Walters started a business installing rain gutters on homes and buildings. That business has grown and morphed. Today, Walter’s company, Senox Corp., manufactures seamless gutters and dominates that market in the southern U.S.
The couple lives on a ranch in Burnett, Texas, and plans to use Gloucester as a vacation home.
“My husband retired on April 1 and passed the management of the company on to his daughter, who has been training with him for years. They were in the middle of building another factory in Texas, so he has not really retired completely. He is doing special projects, like overseeing the factory construction. He works like a demon from first light to dark on our ranch, too. And we have six little grandkids in Texas who are at the ages that they still like us.”
The Walters are working with local companies and people to get Gloucester caught up on deferred maintenance at the home, but she said the home was in excellent condition when the couple bought it this year.
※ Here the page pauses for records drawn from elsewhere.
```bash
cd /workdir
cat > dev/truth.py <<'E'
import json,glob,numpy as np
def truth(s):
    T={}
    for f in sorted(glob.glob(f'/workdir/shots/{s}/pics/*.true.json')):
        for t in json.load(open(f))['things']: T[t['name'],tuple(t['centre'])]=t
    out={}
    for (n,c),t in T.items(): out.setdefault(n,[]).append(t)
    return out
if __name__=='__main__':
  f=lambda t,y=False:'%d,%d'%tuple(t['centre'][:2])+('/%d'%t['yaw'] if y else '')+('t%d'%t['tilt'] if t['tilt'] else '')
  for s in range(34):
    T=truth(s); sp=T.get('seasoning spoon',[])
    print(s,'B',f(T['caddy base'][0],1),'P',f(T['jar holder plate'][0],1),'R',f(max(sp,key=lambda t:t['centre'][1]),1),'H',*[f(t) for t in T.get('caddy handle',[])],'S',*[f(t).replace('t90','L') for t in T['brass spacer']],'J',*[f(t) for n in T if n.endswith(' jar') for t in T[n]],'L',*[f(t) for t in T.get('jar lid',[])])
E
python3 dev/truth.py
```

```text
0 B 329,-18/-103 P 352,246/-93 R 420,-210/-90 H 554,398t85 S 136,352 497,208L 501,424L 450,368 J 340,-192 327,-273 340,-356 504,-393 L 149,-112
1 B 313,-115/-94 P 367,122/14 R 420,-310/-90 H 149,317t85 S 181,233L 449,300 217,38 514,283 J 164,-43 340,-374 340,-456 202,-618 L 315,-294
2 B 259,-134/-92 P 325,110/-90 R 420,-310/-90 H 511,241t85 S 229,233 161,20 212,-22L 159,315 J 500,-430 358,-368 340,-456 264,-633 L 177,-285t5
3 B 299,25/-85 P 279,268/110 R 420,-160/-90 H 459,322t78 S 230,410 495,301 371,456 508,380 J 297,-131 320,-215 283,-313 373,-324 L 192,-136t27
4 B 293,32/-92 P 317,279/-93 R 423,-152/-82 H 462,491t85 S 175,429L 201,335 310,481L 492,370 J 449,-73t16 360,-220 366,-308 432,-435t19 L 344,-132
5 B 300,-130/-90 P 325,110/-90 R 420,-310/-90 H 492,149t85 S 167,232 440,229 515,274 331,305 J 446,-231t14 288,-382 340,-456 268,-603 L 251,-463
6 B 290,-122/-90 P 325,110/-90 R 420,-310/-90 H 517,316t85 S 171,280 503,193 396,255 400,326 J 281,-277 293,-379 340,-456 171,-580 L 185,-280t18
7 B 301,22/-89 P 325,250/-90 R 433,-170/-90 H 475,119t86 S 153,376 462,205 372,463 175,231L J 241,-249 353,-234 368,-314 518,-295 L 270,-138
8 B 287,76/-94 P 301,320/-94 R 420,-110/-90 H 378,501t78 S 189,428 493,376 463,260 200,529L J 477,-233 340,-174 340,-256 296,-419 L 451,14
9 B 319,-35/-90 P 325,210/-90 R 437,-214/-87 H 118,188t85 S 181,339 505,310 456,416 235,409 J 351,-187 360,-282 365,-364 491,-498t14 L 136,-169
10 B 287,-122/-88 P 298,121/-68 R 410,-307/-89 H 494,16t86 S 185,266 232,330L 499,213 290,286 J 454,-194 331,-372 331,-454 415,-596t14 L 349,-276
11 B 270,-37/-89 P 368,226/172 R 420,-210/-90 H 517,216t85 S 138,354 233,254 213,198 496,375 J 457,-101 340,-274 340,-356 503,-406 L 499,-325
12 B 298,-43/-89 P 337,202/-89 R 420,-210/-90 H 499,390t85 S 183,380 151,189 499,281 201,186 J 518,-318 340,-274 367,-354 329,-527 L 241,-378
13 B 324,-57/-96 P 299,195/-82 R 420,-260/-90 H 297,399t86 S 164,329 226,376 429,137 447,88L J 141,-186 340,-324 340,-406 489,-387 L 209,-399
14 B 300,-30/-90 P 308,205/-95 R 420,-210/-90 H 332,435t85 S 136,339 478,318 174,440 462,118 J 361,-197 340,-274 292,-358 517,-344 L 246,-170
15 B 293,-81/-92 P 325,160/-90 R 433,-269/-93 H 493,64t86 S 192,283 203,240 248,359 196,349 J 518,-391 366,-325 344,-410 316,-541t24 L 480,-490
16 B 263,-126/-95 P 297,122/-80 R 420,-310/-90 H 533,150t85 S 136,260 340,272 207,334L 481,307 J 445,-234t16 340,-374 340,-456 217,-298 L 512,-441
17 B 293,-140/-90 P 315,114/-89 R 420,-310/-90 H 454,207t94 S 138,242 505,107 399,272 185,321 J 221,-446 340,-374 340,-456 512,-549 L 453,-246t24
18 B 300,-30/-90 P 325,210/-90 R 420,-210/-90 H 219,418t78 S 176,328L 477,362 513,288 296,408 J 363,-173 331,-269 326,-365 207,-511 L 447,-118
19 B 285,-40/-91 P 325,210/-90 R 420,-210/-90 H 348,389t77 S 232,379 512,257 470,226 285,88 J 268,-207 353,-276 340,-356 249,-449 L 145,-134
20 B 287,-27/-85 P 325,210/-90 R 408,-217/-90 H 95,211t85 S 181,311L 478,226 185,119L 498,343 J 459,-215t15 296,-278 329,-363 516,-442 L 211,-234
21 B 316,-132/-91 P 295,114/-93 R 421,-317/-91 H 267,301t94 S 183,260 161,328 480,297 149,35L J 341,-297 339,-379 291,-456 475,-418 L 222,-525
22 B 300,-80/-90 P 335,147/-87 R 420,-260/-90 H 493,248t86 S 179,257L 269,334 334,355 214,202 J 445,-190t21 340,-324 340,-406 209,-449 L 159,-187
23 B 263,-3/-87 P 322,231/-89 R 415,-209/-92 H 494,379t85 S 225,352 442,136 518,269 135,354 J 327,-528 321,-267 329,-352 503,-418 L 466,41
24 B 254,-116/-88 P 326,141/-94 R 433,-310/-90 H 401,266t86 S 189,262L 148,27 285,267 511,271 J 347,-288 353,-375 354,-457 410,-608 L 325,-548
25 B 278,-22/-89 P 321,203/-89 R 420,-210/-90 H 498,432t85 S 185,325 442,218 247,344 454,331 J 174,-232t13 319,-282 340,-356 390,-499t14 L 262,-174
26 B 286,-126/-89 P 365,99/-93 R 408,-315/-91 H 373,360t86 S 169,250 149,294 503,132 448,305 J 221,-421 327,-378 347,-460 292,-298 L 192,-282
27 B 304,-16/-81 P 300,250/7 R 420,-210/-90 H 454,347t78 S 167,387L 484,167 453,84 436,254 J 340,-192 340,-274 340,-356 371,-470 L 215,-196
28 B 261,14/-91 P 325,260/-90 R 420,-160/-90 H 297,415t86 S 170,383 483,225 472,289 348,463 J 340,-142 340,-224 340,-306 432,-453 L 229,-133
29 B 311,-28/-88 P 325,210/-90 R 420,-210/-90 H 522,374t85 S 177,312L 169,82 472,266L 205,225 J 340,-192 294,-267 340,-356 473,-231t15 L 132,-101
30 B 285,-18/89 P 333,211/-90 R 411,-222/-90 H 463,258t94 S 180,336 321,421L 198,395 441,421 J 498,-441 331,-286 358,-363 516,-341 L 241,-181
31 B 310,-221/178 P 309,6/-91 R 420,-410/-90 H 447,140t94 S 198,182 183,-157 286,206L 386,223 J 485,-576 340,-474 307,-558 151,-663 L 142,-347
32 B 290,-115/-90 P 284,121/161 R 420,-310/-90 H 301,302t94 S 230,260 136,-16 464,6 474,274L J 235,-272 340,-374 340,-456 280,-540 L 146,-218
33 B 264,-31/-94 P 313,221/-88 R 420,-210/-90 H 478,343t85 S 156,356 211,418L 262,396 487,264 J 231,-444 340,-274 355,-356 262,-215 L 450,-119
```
“We bought it lock, stock and barrel,” she said. “The previous owners took only a very few sentimental items from the house. We are working on the gardens. We want to get the gardens back into the shape they used to be.”
For the first time in more than 20 years, Gloucester will be on tour during Fall Pilgrimage this year.
“We hope people will come see us and the home during Fall Pilgrimage,” Walters said.
Twin Oaks
Cathy Stewart, originally from Gonzales, Louisiana, began making trips to Natchez in the early 1990s.
“My love of old houses goes way back. I lived right there among the River Road plantations. My daughter worked at Houmas House (in Darrow, Louisiana) through high school and college. I just love old houses,” she said.
Stewart renovated her first home in the 1980s, and Twin Oaks will be her ninth renovation and her largest.
The retired registered nurse and her husband, Montie Chapman, who is retired from the railroad industry, bought Twin Oaks in March of this year directly from Concordia Bank and Trust.
She also renovated and is living in Evergreen, a house on Cemetery Road in Natchez, which she plans to sell after renovations at Twin Oaks are complete.
“All the time I was renovating Evergreen, I was looking for a bigger house,” she said. “I was going to a meeting and I passed up the meeting spot and I had to turn back. My neighbor was with me, and I saw Twin Oaks and saw the ‘for sale’ sign. I said, ‘What is that house? It’s not listed on the real estate sites.’ My neighbor said, ‘No. That’s because the bank has it.’”
That afternoon, Stewart was walking through Twin Oaks with her contractor, Lee Blanton of R.L. Blanton Construction.
At the time, Stewart’s main home was a house in Florida near one of her two children.
“I went back to Florida and met with a Realtor who told me she could sell the Florida house in a week. I’m not a risk taker, and to me, buying Twin Oaks was a risk. I had four days to decide if I wanted to do it,” she said.
Stewart worked through a Natchez attorney who prepared a bid for Twin Oaks and walked it in 10 minutes before the bid deadline, she said.
“I really didn’t expect to get it.”
Stewart said Twin Oaks will be her home and she doesn’t plan to renovate another house.
“My kids look at me out of the side of their eyes when I say that,” she said.
She will not operate the house as a bed and breakfast.
“This will be our home. We like our privacy.”
However, the two may open their house during Pilgrimage when it is ready, perhaps in the fall of 2023.